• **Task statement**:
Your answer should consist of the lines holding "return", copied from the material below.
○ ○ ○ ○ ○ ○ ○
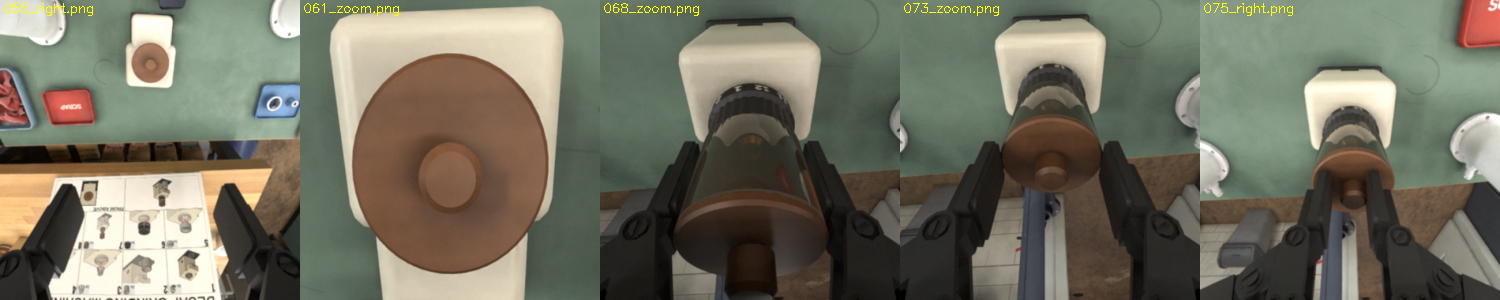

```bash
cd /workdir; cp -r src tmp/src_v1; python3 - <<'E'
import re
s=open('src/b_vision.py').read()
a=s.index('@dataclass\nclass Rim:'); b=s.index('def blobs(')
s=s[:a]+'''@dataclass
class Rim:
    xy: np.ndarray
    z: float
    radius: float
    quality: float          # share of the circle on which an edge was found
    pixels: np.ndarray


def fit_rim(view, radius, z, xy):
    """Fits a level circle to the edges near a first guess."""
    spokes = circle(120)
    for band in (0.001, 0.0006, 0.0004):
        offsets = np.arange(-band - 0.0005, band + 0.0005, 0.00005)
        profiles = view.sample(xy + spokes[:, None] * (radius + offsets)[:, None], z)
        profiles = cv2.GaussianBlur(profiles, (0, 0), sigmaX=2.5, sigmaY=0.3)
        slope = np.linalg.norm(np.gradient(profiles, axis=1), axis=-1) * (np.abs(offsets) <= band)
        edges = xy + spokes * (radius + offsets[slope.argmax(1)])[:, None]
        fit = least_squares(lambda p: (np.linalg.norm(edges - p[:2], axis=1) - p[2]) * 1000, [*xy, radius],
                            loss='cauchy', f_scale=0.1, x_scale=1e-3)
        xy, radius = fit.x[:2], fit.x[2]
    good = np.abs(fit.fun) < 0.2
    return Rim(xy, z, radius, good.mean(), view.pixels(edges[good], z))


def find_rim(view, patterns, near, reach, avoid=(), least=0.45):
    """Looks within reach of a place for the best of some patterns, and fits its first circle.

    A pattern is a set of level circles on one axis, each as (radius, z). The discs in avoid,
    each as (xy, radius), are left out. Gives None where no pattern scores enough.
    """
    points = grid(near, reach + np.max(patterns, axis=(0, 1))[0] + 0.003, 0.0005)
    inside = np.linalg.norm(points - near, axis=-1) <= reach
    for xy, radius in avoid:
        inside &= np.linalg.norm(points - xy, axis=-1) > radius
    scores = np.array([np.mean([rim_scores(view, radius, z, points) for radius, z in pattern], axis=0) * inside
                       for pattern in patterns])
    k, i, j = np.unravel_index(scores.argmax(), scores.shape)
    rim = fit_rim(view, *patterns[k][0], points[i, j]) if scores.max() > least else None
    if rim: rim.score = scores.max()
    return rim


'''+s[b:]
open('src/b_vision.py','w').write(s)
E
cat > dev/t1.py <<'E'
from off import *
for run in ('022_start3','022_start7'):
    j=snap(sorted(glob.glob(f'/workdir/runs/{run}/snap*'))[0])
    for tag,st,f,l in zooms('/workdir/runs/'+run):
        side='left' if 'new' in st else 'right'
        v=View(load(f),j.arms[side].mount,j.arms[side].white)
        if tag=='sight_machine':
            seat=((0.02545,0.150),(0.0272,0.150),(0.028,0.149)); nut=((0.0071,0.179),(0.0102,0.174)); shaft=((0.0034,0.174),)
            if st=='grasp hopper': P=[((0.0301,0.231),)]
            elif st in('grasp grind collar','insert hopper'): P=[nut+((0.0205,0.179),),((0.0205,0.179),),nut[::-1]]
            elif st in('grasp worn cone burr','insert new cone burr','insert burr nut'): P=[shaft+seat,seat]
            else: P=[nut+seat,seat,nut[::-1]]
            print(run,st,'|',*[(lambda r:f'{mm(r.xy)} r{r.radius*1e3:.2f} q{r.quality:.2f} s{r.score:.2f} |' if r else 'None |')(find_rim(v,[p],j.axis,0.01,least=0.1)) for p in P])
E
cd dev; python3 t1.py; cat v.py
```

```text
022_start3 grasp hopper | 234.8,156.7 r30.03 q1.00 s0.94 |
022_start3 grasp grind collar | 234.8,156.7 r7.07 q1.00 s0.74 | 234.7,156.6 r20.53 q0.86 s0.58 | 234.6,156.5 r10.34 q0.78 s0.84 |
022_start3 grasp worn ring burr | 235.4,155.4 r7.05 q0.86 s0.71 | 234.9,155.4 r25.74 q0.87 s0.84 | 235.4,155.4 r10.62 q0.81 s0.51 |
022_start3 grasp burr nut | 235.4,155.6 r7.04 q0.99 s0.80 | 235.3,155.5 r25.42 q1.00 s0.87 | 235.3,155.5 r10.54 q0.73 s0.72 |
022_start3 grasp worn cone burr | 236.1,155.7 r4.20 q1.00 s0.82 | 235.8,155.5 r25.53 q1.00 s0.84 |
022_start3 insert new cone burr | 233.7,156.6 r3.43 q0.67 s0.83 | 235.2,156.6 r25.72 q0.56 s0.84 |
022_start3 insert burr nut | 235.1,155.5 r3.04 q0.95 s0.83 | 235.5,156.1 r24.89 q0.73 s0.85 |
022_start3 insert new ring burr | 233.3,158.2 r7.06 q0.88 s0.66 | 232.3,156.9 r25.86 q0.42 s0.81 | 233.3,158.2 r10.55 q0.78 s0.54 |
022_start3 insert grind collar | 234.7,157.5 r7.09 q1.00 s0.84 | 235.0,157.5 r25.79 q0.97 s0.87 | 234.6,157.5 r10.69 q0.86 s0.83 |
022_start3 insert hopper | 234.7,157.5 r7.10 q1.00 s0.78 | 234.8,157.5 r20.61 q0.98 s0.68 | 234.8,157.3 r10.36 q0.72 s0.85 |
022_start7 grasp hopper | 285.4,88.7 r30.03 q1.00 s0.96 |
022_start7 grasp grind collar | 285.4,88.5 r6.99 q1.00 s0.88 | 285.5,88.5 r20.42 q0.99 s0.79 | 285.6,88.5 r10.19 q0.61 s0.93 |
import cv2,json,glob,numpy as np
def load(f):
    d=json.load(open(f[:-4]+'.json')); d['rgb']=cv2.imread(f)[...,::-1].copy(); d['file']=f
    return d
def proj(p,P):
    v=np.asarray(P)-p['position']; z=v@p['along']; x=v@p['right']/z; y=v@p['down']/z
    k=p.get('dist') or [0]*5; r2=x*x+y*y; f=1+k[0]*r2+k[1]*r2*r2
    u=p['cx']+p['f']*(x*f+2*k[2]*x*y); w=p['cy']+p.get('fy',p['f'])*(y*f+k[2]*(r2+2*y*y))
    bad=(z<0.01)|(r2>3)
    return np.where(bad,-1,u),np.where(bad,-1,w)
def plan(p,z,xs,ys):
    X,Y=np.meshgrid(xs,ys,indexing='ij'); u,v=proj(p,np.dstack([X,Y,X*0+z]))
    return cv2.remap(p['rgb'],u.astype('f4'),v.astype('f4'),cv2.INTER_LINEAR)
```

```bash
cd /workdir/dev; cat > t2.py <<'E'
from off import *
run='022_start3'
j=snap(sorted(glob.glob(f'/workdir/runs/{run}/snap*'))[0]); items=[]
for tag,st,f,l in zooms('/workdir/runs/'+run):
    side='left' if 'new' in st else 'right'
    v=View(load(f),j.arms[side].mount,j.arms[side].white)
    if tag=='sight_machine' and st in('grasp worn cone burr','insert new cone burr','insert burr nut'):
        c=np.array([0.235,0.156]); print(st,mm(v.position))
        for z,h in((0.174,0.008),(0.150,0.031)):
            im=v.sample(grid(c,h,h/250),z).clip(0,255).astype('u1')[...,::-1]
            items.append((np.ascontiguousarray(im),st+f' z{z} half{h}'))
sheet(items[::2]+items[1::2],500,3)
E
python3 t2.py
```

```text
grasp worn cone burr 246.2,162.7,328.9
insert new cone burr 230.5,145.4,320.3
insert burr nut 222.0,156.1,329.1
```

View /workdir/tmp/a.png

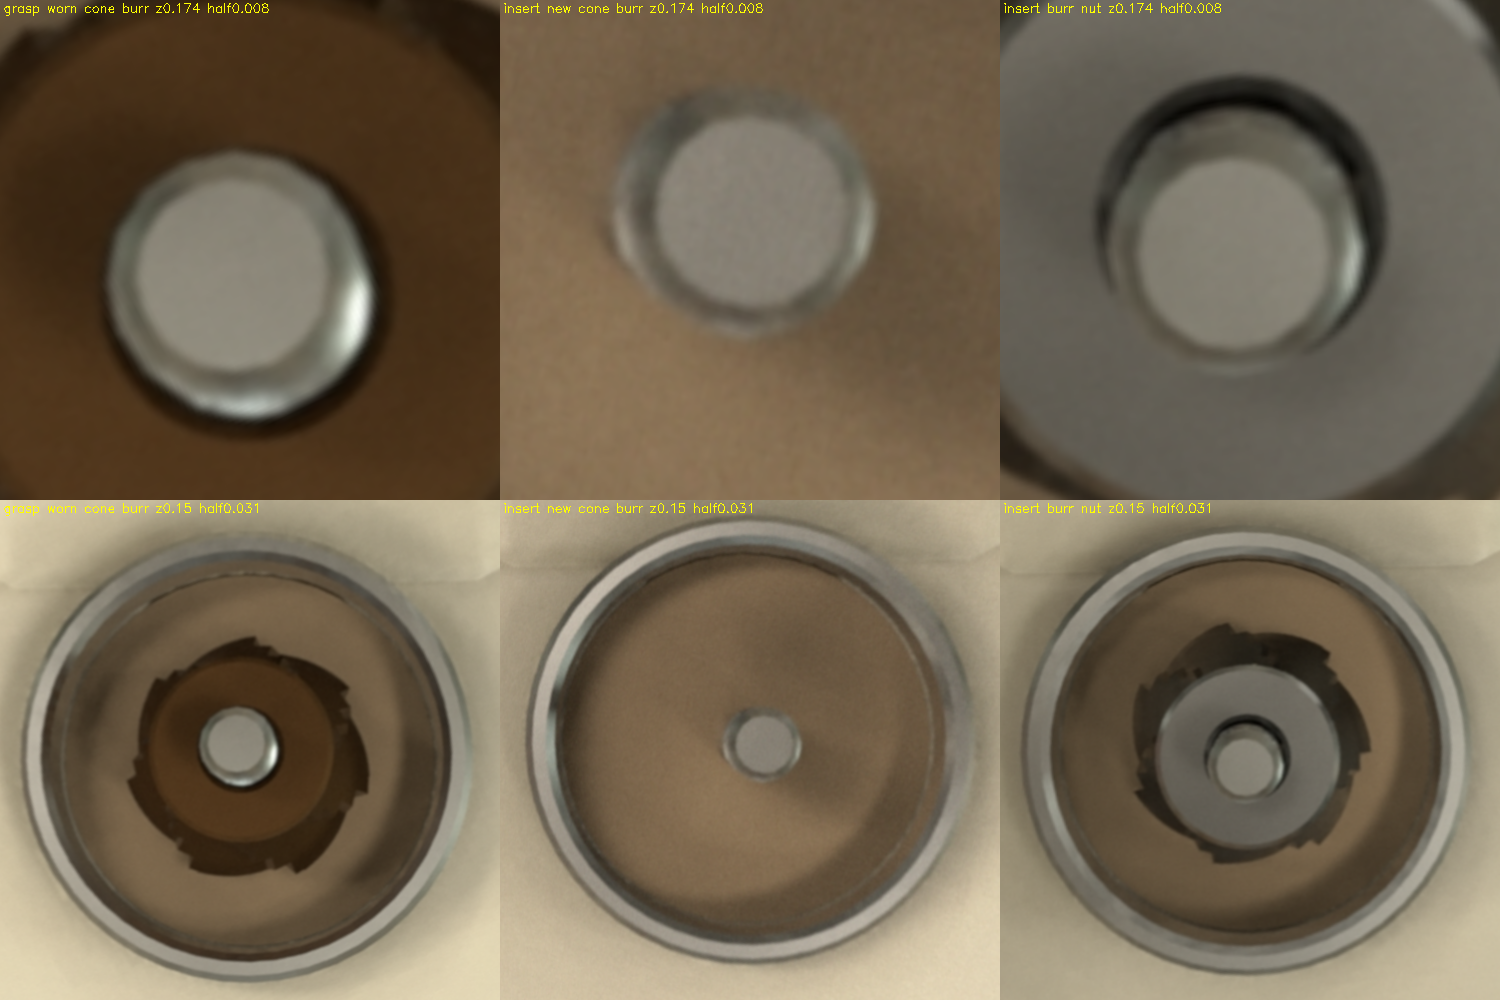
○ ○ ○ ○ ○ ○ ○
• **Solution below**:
    return Rim(xy, z, radius, good.mean(), view.pixels(edges[good], z))
    return rim
    return d
    return np.where(bad,-1,u),np.where(bad,-1,w)
    return cv2.remap(p['rgb'],u.astype('f4'),v.astype('f4'),cv2.INTER_LINEAR)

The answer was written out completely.